Schools give low-income students a chance to travel abroad
Some in education think providing travel opportunities can reduce the gap in how well some groups of students perform in school.
Jeanee Brookings could not stand still. An 11th-grader in Washington, D.C., Brookings was living in a homeless shelter with her parents and sister.
"I'm so nervous," Brookings said. "I've never been on a plane and I'm so scared."
It was a week before she traveled to Barcelona. She had never been out of the country before.
Brookings was one of 380 students who went on all-expense-paid trips abroad through D.C. Public Schools this past summer. Eighth- and 11th-graders went to China, Ecuador, France and a few other countries. Many had never left the Washington, D.C., metropolitan area, let alone the United States.
The effort is part of a trend to give low-income students access to the same kinds of enriching opportunities wealthier kids get outside of school.
"I really didn't think I was going to be accepted," Brookings said. "I'm in a homeless shelter and I'm going on a study abroad trip? That's crazy."
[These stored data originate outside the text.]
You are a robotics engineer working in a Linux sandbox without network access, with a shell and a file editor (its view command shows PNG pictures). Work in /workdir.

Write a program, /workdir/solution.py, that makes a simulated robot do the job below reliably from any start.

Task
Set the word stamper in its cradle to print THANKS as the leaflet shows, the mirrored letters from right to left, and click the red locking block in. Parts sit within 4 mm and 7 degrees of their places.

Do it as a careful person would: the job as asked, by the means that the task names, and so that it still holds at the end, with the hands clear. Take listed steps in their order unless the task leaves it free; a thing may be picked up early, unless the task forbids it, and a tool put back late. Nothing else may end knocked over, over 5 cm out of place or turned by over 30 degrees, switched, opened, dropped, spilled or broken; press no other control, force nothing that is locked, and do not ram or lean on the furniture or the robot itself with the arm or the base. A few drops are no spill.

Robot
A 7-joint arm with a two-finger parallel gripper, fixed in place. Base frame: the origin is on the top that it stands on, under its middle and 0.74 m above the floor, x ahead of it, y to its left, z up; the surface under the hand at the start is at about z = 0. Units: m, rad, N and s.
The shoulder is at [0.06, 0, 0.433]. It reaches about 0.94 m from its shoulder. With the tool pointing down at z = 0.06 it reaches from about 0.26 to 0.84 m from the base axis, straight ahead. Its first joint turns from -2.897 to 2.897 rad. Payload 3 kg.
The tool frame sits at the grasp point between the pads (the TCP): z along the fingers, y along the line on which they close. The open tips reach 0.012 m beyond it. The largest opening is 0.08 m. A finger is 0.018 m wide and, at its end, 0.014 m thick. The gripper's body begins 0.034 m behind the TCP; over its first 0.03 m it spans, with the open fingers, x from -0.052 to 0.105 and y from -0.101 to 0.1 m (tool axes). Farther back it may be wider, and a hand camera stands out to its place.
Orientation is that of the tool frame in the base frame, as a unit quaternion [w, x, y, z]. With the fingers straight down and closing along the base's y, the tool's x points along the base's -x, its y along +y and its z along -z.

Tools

At a send-off at Dunbar Senior High School in mid-June, then DCPS Chancellor Kaya Henderson told Brookings, hundreds of other students, and their parents why she is promoting global education: "We know that our job is to prepare you for college, career and life," she said. "Part of life means you know how to communicate with cultures, customs, communities different than your own."
DCPS raised $2 million in private donations through the D.C. Public Education fund to pay for the trips. With that money, the district helped students get passports and paid for their airfare, meals and housing. It even paid minimum wage to students whose families were relying on their summer income for financial support. Many wouldn't have had the time otherwise; they would've had to work.
Savion Gales attends Phelps ACE High School and went to Peru. He visited the Bahamas as a small child, but doesn't remember it well.
"I can't believe they paid for the passport and everything," Yvette Gales, his mother, said. "This is a godsend."
Access
The U.S. Department of State offers high school students some scholarships to study abroad, but they remain limited. Boston Public Schools sends 600 students abroad each year, according to Brittany Calloway, the district's director of Global Programs. But if districts offer anything at all, they mostly rely on a hodgepodge of programs based on the availability of private donations.
The Washington program seems unique for its equity of access, experts said.
Vicki Weeks, a consultant on K-12 travel abroad programs, has been organizing such trips for 20 years. She said she has never heard of a program as ambitious as the one at DCPS: "Usually, only people who are privileged get to do that," she said. "That's just not right."
Others think such programs can close the gap in opportunities among students.
Prudence Carter, Dean of the Graduate School of Education at the University of California Berkeley, said education policy experts underestimate the impact on learning of extracurricular activities such as travel abroad. Opportunity gaps constitute part of what causes an achievement gap among students of different races or income levels, she said.
"If those children in D.C. go to Costa Rica, or Paris or London, and they have an 'aha' moment about something ... they see what's possible for them and it can change [their] trajectory," Carter said.
Effectiveness
Though the number of U.S. students studying abroad has increased in the past several decades, researchers still know little about its effectiveness, especially at the K-12 level. Exactly how to measure success remains an open question.
"We don't know a lot about the impacts of global education or of study abroad," said Laura Engel, professor of international education and international affairs at George Washington University. Engel is studying the Washington program for its effect on student achievement, graduation rates, college entrance, choice to study abroad again and choice of career.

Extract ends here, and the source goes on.